Sanjay Gandhi — Group Chief Financial Officer
Thank you,, and good evening, everyone. Welcome to our quarter-four and FY ’25 earnings call. I will now walk you through our financial and operating performance for the quarter and year ended 31st March 2025. Starting with our quarter-four FY ’25 consolidated financials, we are glad to report our best-ever consolidated performance for both quarter-four and full-year FY ’25, setting new records across all key financial indicator revenue, adjusted EBITDA, profitability.
In-quarter four FY ’25, our revenue reached INR1,229 crores, making a substantial year-on-year increase of 40.1%. Adjusted EBITDA, excluding ESOP expenses came in at INR119 crore, up by 41.7% year-on-year with margin at 9.7%. Excluding for losses in operation at new facilities, Guatemala, Bihar, adjusted EBITDA for quarter-four FY ’25 stand at healthy double-digit 10.5% and PAT after minority interest stood at INR68 crores, marking a growth of 32.9% year-on-year.
We have reported strong EPS at INR15.1 in-quarter four FY ’25 compared to INR11.82 in-quarter four FY ’24. Coming to consolidated performance for FY ’25, in FY ’25, our consolidated revenue reached highest-ever of INR4,506 crores grew by 31.1% year-on-year compared achieved sales value and volume growth across geographies.
Adjusted EBITDA crossed INR400 crore mark rising to INR411 crore, up 29.8% year-on-year. Excluding ESOP expenses, our EBITDA reflects sustained financial spend. PAT after minority interest stood at INR248 crore, up 42%. For FY ’25, we have reported EPS of INR54.96 compared to INR40.26 in FY ’24. Please note that FY ’25 include an exceptional gain of INR5 crore due to gain on-sale of non-core — non-core assets.
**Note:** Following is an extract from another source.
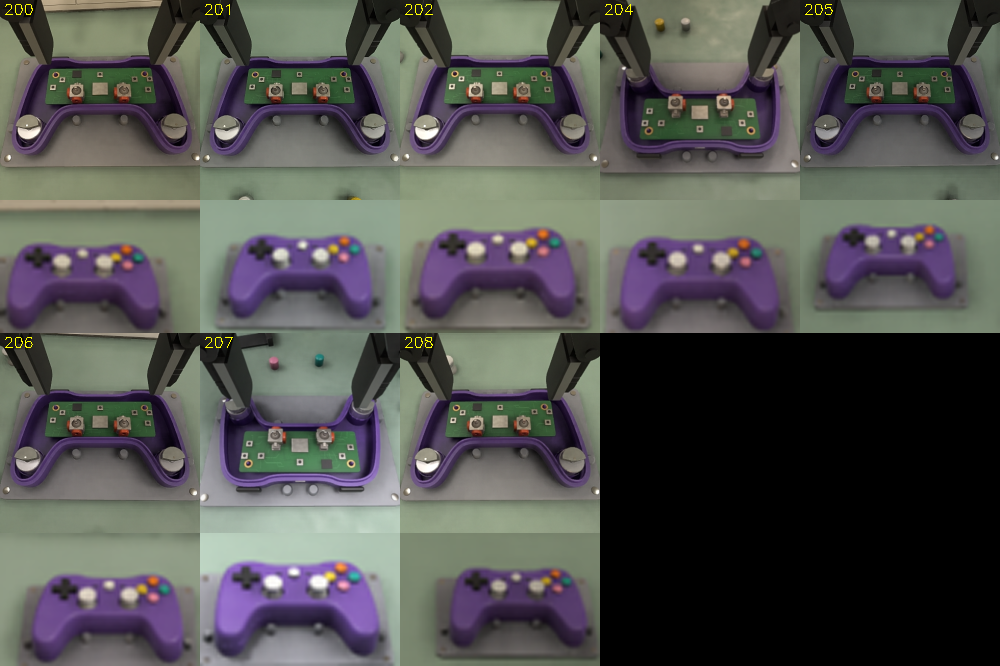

Operationally, FY ’25 was also a standout year as we recorded our highest-ever shipment volume of 74.3 million pieces, a significant jump from 56.9 million pieces in FY ’24. This performance reflects not just the strength of the demand from our customer, but also our enhanced manufacturing capability and supply-chain resilience. Turning to our standalone financials for quarter-four FY ’25, revenue touched all-time high, closing at INR397 crores, a robust 24.2% growth year-on-year.
Revenue for FY ’25 stood at — grew by 25.5% — 25.4% year-on-year to INR1196 crore. Adjusted EBITDA excluding ESOP expenses for quarter-four FY ’25 nearly doubled to INR40 crores compared to INR21 crore in-quarter four FY ’24, which is strong 96% year-on-year growth. Notably, India operation alone are now delivering a double-digit EBITDA margin of 10.2% in-quarter four FY ’25. For FY ’25, adjusted EBITDA stood at INR66 crore, a 34.9% robust growth on a year-on-year basis with margin of 5.6%.
PAT for quarter-four FY ’25 grew by 5.2% to INR23 crores. For FY ’25, PAT increased substantially by 94.4% year-on-year to INR55 crores. We have reported EPS at INR5.14 in-quarter four FY ’25 compared to INR2.74 in-quarter four FY ’24. For FY ’25 EPS stands at INR12.15 compared to INR6.5 in FY ’24. Key financial indicator at Group levels are net-debt to EBITDA has reduced to minus 0.4 times for March ’25 from 3.43 times in March ’21, indicating a strong financial position and higher ability to cover debt.
Cash and bank balance, excluding cash earmark for LC payment is INR513 crores as on 31st March ’25. Net working capital days are 38, well below our targeted number of days. Increase in inventory is in-line with increase in revenue, inventory number of days of 57 and are in-line with our estimates considering sale plan for coming quarter. Trade table are in-line with the credit terms in respective geographies.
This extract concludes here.